Он, наверное, даже не заметил мелькнувшего в лабораторию Кэйю, и капитан беззвучно обогнул его стол, замирая рядом. Записи Альбедо мелким почерком вились по раскрытым страницам, и Кэйя, даже прищурившись, не мог сказать, что отличает друг от друга вон то слово из трёх петель и вот это из четырёх закорючек.
Сам Кэйя держал в руках документ, в котором каллиграфическим почерком Джинн алхимику давалось разрешение на проведение некоторых экспериментов, а ниже тонким пером была выведена округлая подпись Кэйи, назначенного сопровождающим.
Когда Альбедо вздохнул, опрокинув в раковину содержимое колбы и залив это всё водой, Кэйя уже не боялся лишним движением заставить алхимика вздрогнуть и каким-либо образом испортить опыт. Хотя по лицу того было видно, что всё и так прошло не очень.
– Джинн одобрила, – кивнул он на лист бумаги, который быстро оказался на столе главного алхимика в стопке других бумаг. Альбедо очень не любил документооборот. Обычно от него отчётов в конце месяца дожидались дольше всего.
Жаль, Кэйе недолго осталось терпеть подобные пытки от главы исследовательского отдела. Скоро он будет своей безответственностью трепать нервы совсем другим людям.
– Ты сам-то это одобряешь? – с сомнением протянул Альбедо, не удостаивая внимания новой составляющей макулатуры на его столе.

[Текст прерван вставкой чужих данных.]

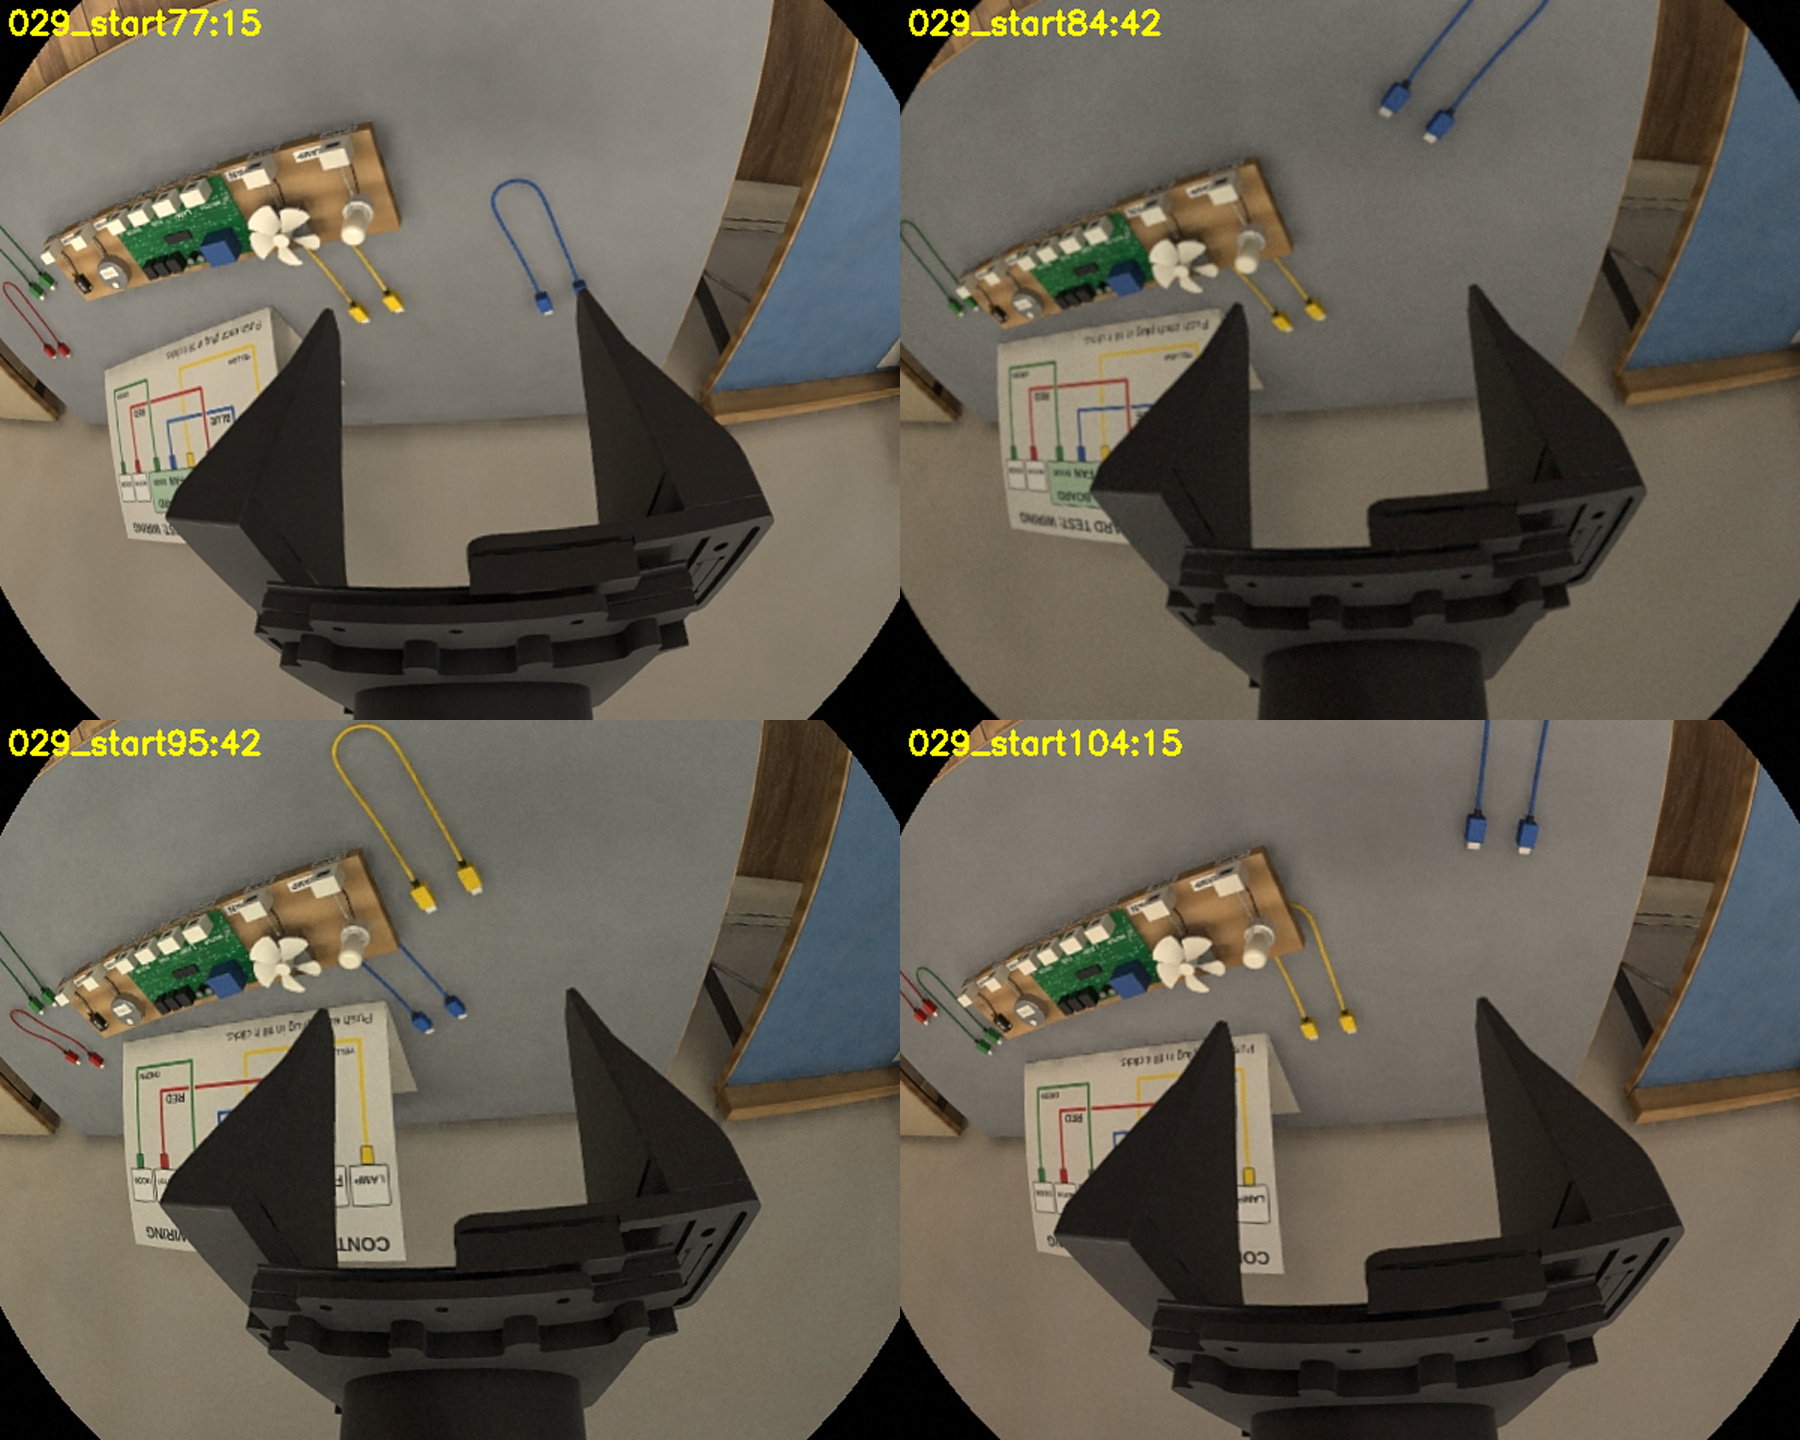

Они оба знали, что речь далеко не о регулярных вылазках на поиски сырья для опытов, в отличие от Джинн, которая с доверием отнеслась к неожиданно возникшей потребности провести не терпящие отлагательств – очень важные, не ждущие до завтра, до послезавтра, даже до сегодняшнего вечера не ждущие – эксперименты за пределами города.
– Если упадёт символом моры вверх*, – кивнул Кэйя на блеснувшую золотом в его пальцах монетку и подбросил её, звякнув. Она упала на его предплечье, и капитан, не подглядывая, накрыл монету ладонью. – То я всё одобряю и не противлюсь твоему внезапному альтруистическому порыву.
– А если нет? – уточнил Альбедо, почему-то с интересом наблюдая за прижатой к предплечью рукой.
– Тебе придётся снова меня уговаривать, пока ты не сдашься и либо не уведёшь из города силой, либо не оставишь в покое, позволив мне самому разобраться со своей небольшой проблемкой.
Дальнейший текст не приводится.